A professional man of strong opinions and with the courage of his convictions married Jess, and very nearly succeeded in forcing her on his social set, but she died nine months after her marriage day while the fight was still going on. Had she lived she would probably have been stoned. To me she is a very pleasant memory; a very unfortunate woman with a great character.

It seems to me that a great deal of our boasted virtue is nothing but very dangerous ignorance.
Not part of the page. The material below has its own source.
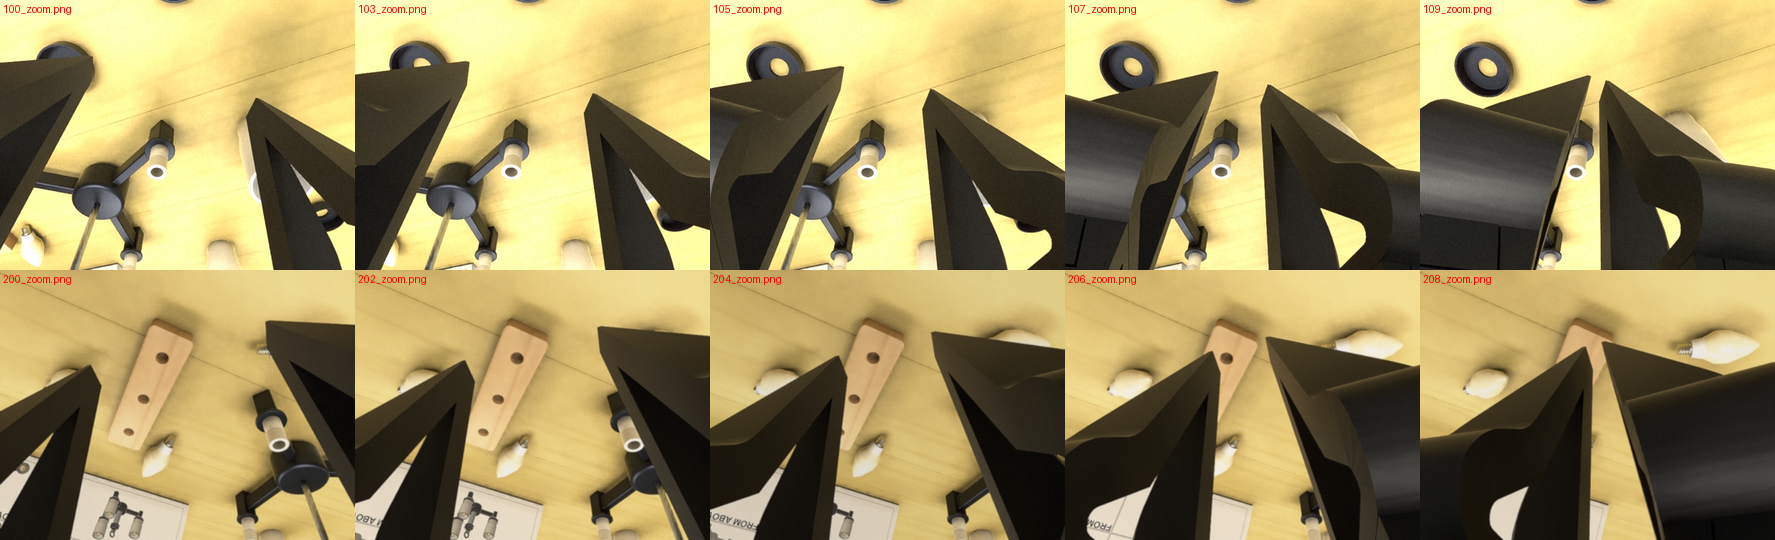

Many marriages turn out very unhappily for no cause but the want of necessary knowledge of the affairs of sex. If men entered the state of marriage in the condition of blind ignorance in which most women enter, there would be a far greater percentage of unhappy marriages than there are.

I was cast for one of the end men in a large amateur minstrel show this winter. Muriel was greatly pleased, and was sure my comic songs would make a great hit. I bought a beautiful tambourine and thumped it diligently in the cellar daily. But alas! After three rehearsals I was asked to resign my chair to a fellow who had the nerve I lacked. I was quite confident that I could do it, and have done it many times since, but at the time I still blushed like a girl, although I was nearly twenty, and a chap who blushes is hardly fit for an end man in a minstrel show.

It took years of struggle before I conquered the characteristic something in my mental make-up which caused me to lack confidence in myself, and made me shy, shrinking and fearful.

If you take the doings of this very eventful year into consideration you will not think it surprising that at the Christmas examinations I was handicapped with three supplementaries, or that in the following spring I was plucked once more. This time I expected it, and was not cast down. I realised that getting an education in the college way was not for me. Father and mother were, of course, somewhat discouraged, but they had seen it coming.

CHAPTER VIII

Father had become the owner, through one of his numerous business deals, of what would be considered to-day a one-horse saw mill. It was situated about ninety miles from Montreal, near a little village of one thousand souls. I had been there for short visits on several occasions, and liked the roughness and freedom of the place. The manager of this mill (one Mason) and I liked each other. I amused him and he interested me. He was a huge man with a face smothered in black whiskers. He looked like a hairy Mephisto, but had the tender nature of a dove.

After my second fiasco at M’Gill, my father said to me:

“Well, Jack, what do you propose to do now?”

He said other things also which it is not necessary to detail, except that they were to the point, more than to my credit or his.